Organisations and leaders should stop labelling people via classic processes like:

• Performance management, that compares human beings to some pre-set standards or, worse, with other human beings. Each individual is unique, with his own strengths and weaknesses. If one is not good at something, direct him to something else as soon as you realise it. A flexible leader has sufficient emotional maturity to realise what tasks would better suit each of his team-members or ease his access to other roles.

• Employee engagement surveys, where companies ask their staff to tick boxes or arrange some benefits in order of importance (allocated personal value). Later on, the management looks at some statistics of preferences per business areas, hierarchical levels, seniority or other breakdowns, without knowing what to make of them, exactly. The trend is for employees to want something they do not have, while the actions taken by organisations will never be enough to satisfy everyone.

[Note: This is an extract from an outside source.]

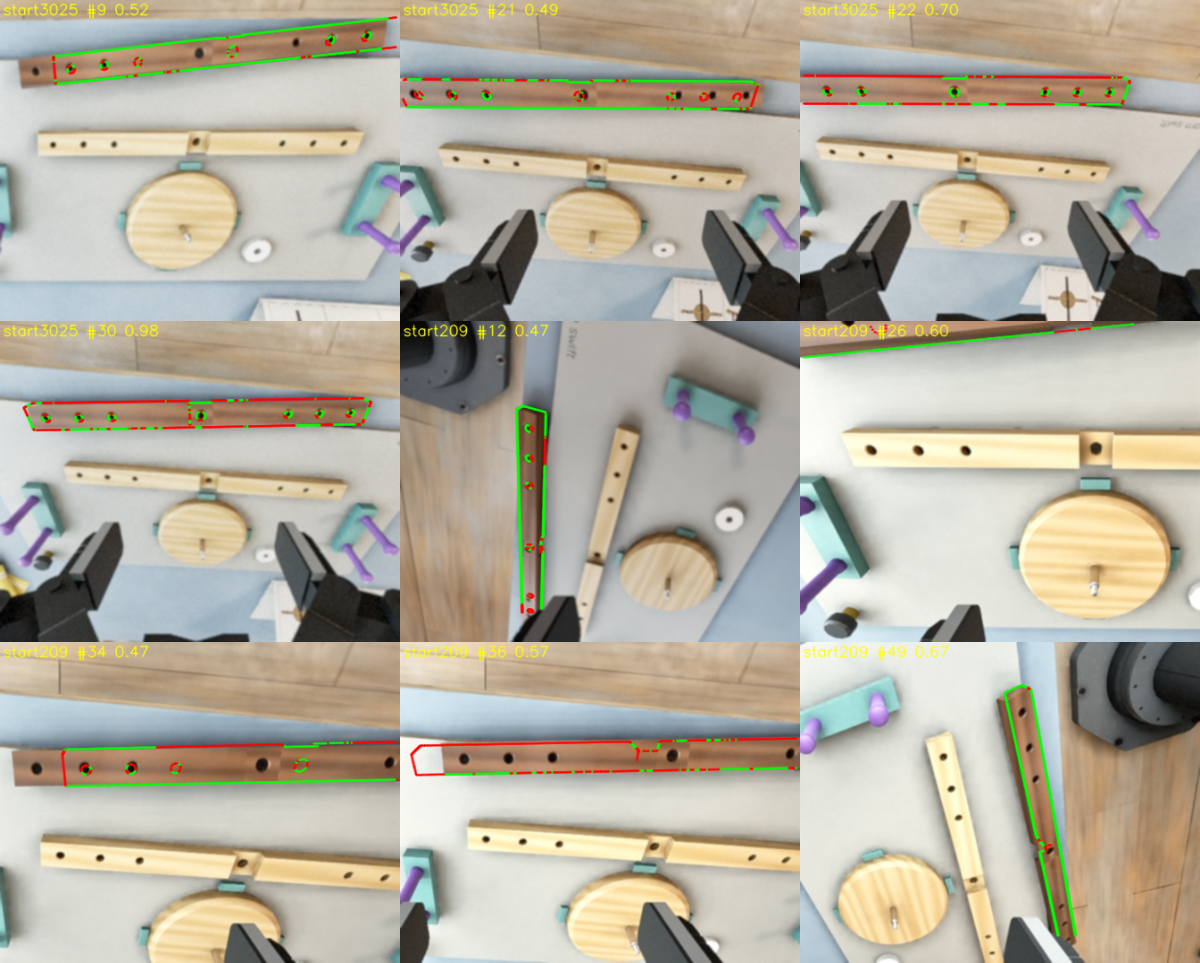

• Moreover, there is no certain forecast on the period of world sanitary crisis and recession; organisations have to increase their productivity now, by:

• Attracting agile staff, able to make best decisions on spot.

• Improving collaboration between employees, private companies and governmental organisations.

• Investing in infrastructure and digitalisation, designing creative virtual environments to boost collaboration and ease decision-making.

2.HR as strategic business partner

Conventional HR, with its rigid set of rules and procedures (other than the ones imposed by law) disables the employees to reach their maximum potential and make their own decisions. By acting on imposed strict behaviours for too long, humans tend to become obedient and develop severe resistance to change, as opposite of initiative and creative thinking.

"As per most business cases, there is no guaranteed success recipe. However, leading people in a VUCA world, and especially in the context presented above, should focus on three main directions"

Social restrictions are not something that one wanted. At the same time, they created endless possibilities for business growth and HR role. Rather than waiting to go back to “normal”, we now have a unique opportunity to design our own, improved “normal 2.0”. In the long-run, organisations using remote staff, less supervised and empowered to establish their own pace for a suitable work-life balance, to voluntarily offer their skills for various projects and to take multiple roles will gain not only increased productivity and better quality of services, but also a high-performing team, dedicated and loyal to its employer.

Strategic HR should:

• Make sure to communicate and motivate your virtual teams as much and as often as possible, as well as to support first-line managers in this endeavour.

• Offer consultancy at all managerial levels, encouraging managers to pay more attention to people’s morale, to give praise (whenever case) and raise their spirit.

• Keep open, transparent communication channels. The messages should be coherent and take into consideration all options. In case of difficult decisions, prior consultation with informal leaders could make the difference between acceptance and conflicts at work.

3. Digitalisation

Whether at the office or remote, HR self-service applications proved efficient. They eliminate most of the repetitive processes and provide employees’ free access to their personal and employment data (e.g., dedicated HR person preparing statements – replaced with a standard report easily accessed by the employees upon their needs). For the company, the return on investment results in: simplified procedures, risk-avoidance of manual errors, creativity of the employees who were otherwise doing redundant work and increased motivation.

Final thoughts

Think of the transformation process as a feedback and feed forward, learning loop. You try something (anything is better than nothing), you assess the results (positive and negative), improve the positive aspects (maximise achievements) and try different ways to decrease the negative ones (minimise loses). Then you start over, the same – similar action, or a very new one.

The only failure is giving up before you start! What will YOU try first?